Which was why poll after poll revealed Americans wanted millionaires to pay more in taxes.
- A Gallup Poll from September 20 found 70% favored increasing taxes on corporations by eliminating certain tax deductions, and 66% favored increasing income taxes on those making $200,000 or much, much more a year.
- The Economist/YouGov Poll taken Sept. 24-27 found 68% favored raising taxes on families making more than $1 million a year, and 55% favored raising taxes on families making more than $250,000 a year.
- An Aug. 9 Marist poll found 68% of Americans favored raising taxes on those making $250,000 or much, much more a year, and 60% favored eliminating subsidies for oil and gas companies.
- A CNN/ORC poll released Aug. 10 found 63% believed Congress should raise taxes on businesses and higher income Americans.
- A Washington Post/ABC News poll taken July 14-17 found 72% favored raising taxes on those making $250,000 or much, much more a year to reduce the national debt.
Just as slashing taxes for the rich in the years leading up to the Great Depression of the 1930s caused wealth to accumulate in the hands of the few and choked off economic growth, thirty years of slashing taxes for, and lavishing subsidies on, the rich sequestered vast sums of American wealth in arcane financial instruments and choked off economic activity.
"Karl Marx was right," New York University economist Nouriel Roubini ruffled feathers recently. "At some point, capitalism can self-destroy itself. That's because you cannot keep on shifting income from labor to capital without not having an excess capacity and a lack of aggregate demand."
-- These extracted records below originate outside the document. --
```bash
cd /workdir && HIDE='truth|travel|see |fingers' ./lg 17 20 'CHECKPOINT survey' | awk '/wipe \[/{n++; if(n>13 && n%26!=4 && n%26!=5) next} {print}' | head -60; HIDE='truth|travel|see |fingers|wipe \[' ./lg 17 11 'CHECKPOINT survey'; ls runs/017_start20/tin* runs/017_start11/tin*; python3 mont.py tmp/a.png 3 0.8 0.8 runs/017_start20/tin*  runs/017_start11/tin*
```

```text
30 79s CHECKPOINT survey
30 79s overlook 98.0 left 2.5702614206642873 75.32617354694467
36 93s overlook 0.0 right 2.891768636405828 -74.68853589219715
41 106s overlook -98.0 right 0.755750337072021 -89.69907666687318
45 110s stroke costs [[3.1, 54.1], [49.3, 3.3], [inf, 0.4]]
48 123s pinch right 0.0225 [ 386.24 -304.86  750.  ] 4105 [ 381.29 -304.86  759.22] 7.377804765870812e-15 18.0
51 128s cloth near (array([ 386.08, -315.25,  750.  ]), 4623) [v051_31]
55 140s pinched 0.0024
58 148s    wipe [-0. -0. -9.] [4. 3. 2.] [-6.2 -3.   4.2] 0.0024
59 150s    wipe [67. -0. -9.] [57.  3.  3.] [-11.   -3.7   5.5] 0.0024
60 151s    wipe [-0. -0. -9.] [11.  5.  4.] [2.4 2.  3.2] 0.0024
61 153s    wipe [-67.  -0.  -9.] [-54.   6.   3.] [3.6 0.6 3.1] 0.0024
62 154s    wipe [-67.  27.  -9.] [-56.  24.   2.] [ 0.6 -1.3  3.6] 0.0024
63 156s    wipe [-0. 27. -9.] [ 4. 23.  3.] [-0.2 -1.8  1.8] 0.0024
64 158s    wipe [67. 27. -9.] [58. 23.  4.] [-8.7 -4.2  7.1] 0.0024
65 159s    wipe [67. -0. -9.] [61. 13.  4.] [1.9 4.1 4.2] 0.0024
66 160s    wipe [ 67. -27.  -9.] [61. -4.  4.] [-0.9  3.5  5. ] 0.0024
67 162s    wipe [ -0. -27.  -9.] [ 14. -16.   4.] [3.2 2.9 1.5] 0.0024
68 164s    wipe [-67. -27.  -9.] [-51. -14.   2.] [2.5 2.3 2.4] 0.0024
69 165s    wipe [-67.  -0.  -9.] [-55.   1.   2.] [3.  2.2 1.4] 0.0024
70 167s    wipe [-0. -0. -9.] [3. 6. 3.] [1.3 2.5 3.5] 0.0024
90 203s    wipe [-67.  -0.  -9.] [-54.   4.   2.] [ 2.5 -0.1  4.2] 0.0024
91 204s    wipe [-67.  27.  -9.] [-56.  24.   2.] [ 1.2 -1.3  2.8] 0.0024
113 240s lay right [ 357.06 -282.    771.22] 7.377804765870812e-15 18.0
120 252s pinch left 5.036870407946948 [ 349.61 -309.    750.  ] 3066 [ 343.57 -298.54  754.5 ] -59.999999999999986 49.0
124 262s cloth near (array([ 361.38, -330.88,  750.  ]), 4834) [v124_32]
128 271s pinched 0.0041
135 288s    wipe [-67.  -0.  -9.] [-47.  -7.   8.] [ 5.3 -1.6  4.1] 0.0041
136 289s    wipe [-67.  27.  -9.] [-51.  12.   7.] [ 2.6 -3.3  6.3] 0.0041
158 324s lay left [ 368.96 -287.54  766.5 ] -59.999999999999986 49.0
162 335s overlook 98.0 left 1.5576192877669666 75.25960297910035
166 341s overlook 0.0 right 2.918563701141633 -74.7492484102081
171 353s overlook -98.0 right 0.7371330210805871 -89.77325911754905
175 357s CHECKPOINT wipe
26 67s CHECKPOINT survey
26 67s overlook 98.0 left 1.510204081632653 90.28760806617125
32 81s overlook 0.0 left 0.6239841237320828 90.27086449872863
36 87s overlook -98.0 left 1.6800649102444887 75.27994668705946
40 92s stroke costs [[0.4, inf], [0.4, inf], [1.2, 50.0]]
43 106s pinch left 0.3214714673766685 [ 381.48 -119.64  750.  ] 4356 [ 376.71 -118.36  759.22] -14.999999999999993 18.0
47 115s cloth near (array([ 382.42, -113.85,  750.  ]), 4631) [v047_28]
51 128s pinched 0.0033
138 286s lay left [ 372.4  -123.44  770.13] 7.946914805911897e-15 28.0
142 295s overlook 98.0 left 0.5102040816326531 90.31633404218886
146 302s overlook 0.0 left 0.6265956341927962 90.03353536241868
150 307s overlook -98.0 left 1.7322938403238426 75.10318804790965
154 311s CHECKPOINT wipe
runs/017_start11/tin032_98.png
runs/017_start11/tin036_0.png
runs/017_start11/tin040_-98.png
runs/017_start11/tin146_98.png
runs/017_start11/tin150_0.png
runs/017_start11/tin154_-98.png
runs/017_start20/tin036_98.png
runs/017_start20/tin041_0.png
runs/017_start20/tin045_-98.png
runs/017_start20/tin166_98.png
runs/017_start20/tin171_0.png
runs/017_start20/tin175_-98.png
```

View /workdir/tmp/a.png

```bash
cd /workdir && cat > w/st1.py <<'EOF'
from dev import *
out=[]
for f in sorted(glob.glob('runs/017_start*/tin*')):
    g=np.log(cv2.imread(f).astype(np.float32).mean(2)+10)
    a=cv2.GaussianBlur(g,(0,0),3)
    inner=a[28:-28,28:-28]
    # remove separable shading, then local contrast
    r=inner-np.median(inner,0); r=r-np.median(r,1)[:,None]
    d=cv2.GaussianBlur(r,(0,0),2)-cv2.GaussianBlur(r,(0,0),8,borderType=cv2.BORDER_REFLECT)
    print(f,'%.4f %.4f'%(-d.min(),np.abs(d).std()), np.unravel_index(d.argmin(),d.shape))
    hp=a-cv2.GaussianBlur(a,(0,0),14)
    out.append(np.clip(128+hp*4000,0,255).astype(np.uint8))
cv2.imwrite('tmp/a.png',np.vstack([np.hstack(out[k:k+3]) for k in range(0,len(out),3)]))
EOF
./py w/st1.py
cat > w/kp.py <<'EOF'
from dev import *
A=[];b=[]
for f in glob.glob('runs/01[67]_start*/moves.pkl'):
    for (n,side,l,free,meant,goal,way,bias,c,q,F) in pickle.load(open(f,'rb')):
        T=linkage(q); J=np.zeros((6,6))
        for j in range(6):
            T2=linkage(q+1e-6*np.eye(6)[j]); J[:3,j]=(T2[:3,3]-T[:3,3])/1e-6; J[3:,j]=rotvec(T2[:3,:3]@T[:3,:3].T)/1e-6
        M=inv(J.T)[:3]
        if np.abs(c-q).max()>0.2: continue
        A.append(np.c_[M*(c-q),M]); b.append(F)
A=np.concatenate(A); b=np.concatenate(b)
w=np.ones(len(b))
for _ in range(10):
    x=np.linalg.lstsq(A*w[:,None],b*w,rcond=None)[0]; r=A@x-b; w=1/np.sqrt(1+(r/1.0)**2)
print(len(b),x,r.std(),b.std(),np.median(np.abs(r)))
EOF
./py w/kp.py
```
Of course, any economist not getting fat paychecks from Rupert Murdoch and Fox News understood businesses weren't hiring in America because Americans weren't buying enough goods and services to warrant putting on extra shifts or building new plants. Americans weren't buying because they were tapped out from decades of stagnating wages and unemployment, mountains of consumer debt, and having to pay more for things that used to be free: Parking, tolls, museums, school supplies, personal security.
And, as demand wasn't coming from consumers, any economist not getting fat paychecks from Rupert Murdoch and Fox News understood the government should be acting as the consumer of last resort, and kick-starting demand by fixing the $2 trillion in infrastructure that needed fixing, or building a high-speed rail network, or bringing broadband access to all Americans, or putting solar panels on everyone's roofs.
And paying for it by taxing the millionaires, billionaires and big corporations Republicans kept referring to with hallowed reverence as Job Creators, but who weren't actually creating any jobs.